Nonetheless, we are constantly fed the lie that privatization and reduction of the state is a good thing which fosters growth and economic stability, when nothing could be further from the truth.

The Royal Mail could have stayed in public hands, guaranteeing the continuation of universal service and helping to stimulate the growth of the economy by providing low cost mail services to small businesses.

The East Coast rail line could have stayed in public hands, stimulating business in the area by offering a good service and reasonable pricing while also offering competition to the privately owned West Coast line.

This is thrown even more into relief when we consider that the new operator of the Scotrail franchise is Abellio, who are in fact a subsidiary of the Dutch state owned rail operator – so fare rises in Scotland will be funding lower fares and service improvement for a state-owned transport network in Holland!

Most of all, RBS could have stayed in public hands and helped to grow the economy by offering preferential rates to small businesses and stabilized the so-called precariat by providing low cost banking and appropriate overdrafts and loan rates.

All of these assets could have helped the country by providing services which are geared to grow the economy as a whole, benefitting the state by increasing the tax yield and reducing the benefits bill while also adding social value and security to millions.
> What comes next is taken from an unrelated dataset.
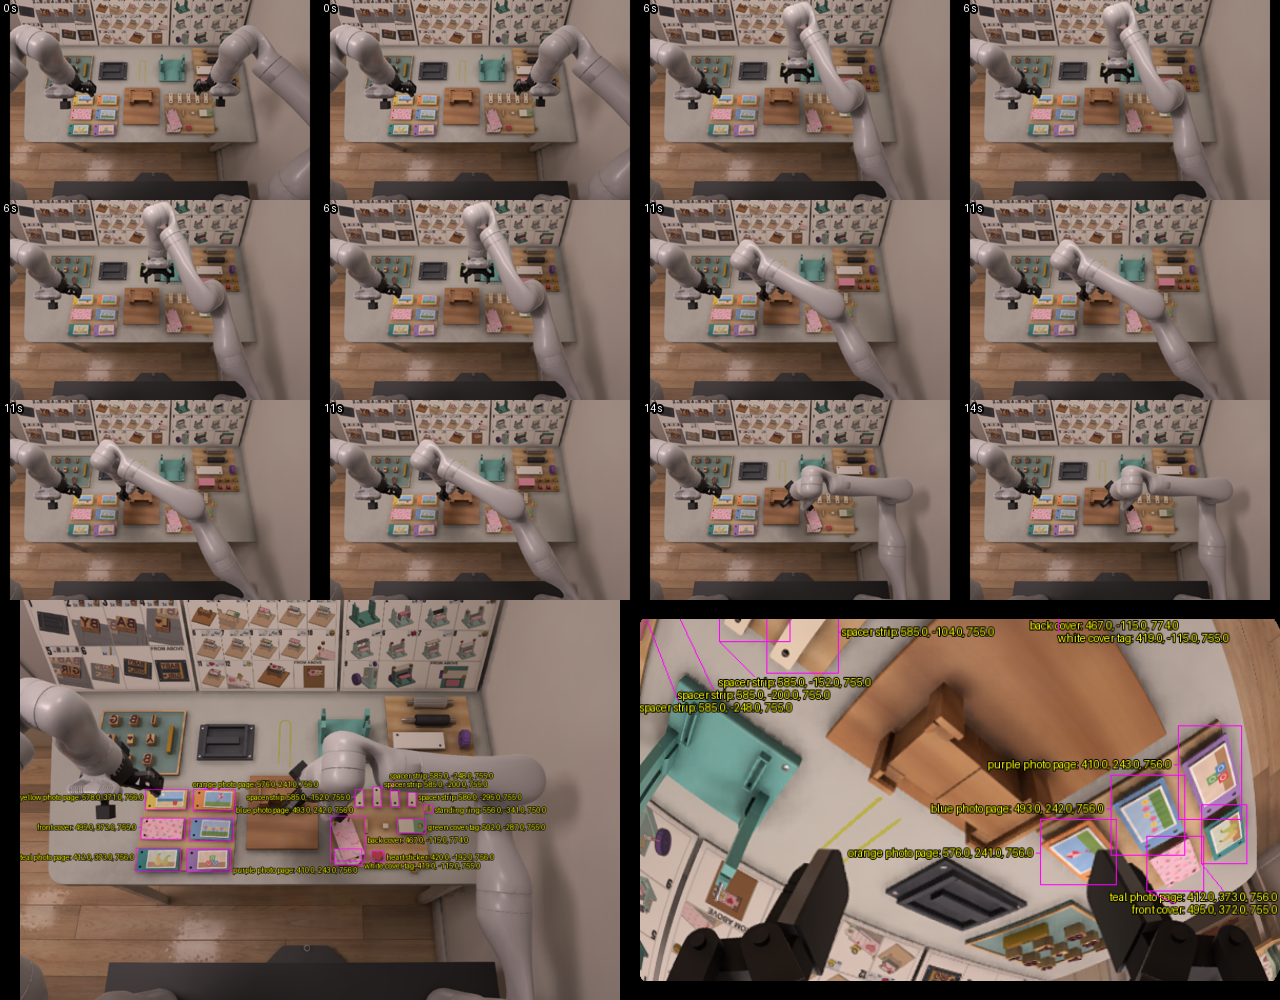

They’d also still have made a profit, which would have gone directly into the exchequer’s pocket to help pay down the deficit.

As privately owned enterprises, these assets will reduce low-profit services and concentrate on extracting as much money from consumers as possible, removing mail services from those in isolated areas, increasing travel fares and making business startup almost impossible for people who are not already independently wealthy.

Sure, they’ll make their shareholders a lot of money, but in truth they will remove money from the onshore economy and reduce the service capability and potential growth of the nation.

All of this merely exposes the lie implicit in the belief that the Conservatives are financially responsible (or even competent) or that the neoliberal ideology is economically beneficial.

The sell off of RBS is merely the latest in a string of government decisions which benefit only the wealthy and the speculators of the financial sector but it is also symptomatic of the ongoing denial as to what actually caused the financial crisis in the first place.

By returning the bank to the hands of the very people who nearly brought the global economy to it’s knees, the Conservative government is showing it’s hand as complicit in the continuation of an evidently broken system, quite happy to court a similar disaster in the near future.

A second financial crisis would be one that Britain would be poorly placed to weather given the decimation of our once robust national infrastructure and welfare system in the name of austerity.

It’s the Great British Sell Off –the asset stripping of a nation for the short term benefit of the few.